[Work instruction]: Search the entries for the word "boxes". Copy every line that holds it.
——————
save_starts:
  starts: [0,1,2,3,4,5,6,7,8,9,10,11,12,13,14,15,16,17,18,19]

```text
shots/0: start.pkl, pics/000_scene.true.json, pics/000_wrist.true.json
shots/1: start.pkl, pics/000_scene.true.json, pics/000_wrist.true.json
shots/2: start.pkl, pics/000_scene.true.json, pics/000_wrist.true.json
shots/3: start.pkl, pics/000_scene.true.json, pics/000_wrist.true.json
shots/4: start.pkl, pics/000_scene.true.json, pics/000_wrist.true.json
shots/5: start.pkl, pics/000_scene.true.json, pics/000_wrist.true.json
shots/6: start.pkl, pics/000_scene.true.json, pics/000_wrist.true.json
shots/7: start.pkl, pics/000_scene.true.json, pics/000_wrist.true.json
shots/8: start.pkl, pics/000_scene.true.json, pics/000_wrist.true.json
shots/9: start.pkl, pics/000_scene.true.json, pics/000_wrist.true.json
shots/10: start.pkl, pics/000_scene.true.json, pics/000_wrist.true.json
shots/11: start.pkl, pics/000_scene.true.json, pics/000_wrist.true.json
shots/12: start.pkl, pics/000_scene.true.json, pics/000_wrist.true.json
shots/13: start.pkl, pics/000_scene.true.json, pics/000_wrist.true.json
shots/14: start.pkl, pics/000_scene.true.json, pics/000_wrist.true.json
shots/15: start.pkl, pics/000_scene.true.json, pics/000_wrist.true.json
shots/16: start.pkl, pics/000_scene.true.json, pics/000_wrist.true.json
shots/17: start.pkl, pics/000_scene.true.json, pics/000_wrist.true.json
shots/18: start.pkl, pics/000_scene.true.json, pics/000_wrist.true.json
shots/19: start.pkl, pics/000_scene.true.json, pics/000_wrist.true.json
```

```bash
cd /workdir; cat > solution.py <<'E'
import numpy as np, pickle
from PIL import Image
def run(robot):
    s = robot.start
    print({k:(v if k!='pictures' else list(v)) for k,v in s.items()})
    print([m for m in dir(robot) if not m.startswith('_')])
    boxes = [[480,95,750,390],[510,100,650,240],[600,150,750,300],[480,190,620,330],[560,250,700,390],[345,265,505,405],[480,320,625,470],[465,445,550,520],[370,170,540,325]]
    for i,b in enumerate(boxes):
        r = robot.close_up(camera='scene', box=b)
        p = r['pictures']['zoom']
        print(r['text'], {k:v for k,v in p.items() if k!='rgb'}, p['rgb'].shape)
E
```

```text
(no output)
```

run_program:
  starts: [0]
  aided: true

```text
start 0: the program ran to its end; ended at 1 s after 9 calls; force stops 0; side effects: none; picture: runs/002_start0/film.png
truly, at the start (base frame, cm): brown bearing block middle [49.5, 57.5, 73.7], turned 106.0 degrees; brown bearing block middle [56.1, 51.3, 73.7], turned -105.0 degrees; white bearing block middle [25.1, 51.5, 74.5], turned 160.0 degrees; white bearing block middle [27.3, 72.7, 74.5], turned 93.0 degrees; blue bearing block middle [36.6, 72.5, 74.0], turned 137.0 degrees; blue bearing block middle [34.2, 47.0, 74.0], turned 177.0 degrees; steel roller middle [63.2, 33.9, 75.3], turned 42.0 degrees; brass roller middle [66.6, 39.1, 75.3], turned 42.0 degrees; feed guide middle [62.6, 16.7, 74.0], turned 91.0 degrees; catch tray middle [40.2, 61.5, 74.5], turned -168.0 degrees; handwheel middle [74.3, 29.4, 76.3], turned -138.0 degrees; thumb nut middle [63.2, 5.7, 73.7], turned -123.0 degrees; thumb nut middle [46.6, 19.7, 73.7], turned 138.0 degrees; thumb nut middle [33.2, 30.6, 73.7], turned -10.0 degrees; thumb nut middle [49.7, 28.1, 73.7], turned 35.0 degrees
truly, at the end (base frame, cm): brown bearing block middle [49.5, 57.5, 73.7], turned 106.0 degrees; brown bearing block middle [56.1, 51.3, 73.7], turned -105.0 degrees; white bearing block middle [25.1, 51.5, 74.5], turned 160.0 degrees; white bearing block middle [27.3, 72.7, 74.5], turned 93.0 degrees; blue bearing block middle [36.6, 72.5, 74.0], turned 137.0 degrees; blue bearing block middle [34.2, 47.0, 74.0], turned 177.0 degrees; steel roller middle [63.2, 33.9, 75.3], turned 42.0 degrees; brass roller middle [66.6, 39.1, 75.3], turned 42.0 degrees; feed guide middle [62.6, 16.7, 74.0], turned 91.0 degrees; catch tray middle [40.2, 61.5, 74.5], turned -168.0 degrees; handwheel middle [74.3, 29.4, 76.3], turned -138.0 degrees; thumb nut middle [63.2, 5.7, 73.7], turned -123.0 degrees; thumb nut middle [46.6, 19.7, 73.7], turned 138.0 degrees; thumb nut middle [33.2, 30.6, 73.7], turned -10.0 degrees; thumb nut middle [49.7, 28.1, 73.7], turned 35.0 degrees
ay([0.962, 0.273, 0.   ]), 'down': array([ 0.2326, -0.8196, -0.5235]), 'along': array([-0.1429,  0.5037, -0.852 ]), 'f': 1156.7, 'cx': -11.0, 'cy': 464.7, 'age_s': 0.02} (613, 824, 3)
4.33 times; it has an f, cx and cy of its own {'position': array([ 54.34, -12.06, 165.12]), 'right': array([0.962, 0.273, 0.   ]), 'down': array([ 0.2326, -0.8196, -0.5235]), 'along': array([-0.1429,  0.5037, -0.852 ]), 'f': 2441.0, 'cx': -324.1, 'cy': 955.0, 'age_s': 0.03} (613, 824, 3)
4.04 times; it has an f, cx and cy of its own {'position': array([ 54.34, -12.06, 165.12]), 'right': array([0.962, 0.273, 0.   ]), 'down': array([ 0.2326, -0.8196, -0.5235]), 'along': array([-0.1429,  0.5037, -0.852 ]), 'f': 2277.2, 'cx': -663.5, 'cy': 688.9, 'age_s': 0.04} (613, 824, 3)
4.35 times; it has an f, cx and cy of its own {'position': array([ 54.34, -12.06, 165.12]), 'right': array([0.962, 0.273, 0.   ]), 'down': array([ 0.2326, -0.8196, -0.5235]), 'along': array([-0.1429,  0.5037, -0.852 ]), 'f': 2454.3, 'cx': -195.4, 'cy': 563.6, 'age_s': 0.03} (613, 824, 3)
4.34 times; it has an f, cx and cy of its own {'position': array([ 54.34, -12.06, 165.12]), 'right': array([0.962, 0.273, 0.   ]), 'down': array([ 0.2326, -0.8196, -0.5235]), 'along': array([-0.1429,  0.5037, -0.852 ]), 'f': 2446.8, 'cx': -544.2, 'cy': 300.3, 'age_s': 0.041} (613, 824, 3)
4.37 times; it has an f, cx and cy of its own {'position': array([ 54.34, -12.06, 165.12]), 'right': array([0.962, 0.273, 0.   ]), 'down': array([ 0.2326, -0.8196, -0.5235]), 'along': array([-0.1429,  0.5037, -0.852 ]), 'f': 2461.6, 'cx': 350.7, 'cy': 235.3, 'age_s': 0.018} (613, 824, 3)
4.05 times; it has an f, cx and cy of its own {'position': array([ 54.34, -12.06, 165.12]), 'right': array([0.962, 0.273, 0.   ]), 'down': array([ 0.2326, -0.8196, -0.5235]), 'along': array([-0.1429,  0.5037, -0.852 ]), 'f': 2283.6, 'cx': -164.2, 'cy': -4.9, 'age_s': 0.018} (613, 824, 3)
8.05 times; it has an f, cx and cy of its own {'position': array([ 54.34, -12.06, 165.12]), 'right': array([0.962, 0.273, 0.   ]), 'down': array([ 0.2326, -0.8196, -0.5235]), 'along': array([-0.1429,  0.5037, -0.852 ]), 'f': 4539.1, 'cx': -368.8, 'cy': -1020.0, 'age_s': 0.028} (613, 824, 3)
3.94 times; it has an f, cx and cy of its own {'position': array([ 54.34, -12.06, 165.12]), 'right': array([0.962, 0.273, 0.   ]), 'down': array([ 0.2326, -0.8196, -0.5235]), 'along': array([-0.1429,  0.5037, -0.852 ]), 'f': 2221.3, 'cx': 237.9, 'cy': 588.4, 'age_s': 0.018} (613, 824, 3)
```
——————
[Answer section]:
    boxes = [[480,95,750,390],[510,100,650,240],[600,150,750,300],[480,190,620,330],[560,250,700,390],[345,265,505,405],[480,320,625,470],[465,445,550,520],[370,170,540,325]]
    for i,b in enumerate(boxes):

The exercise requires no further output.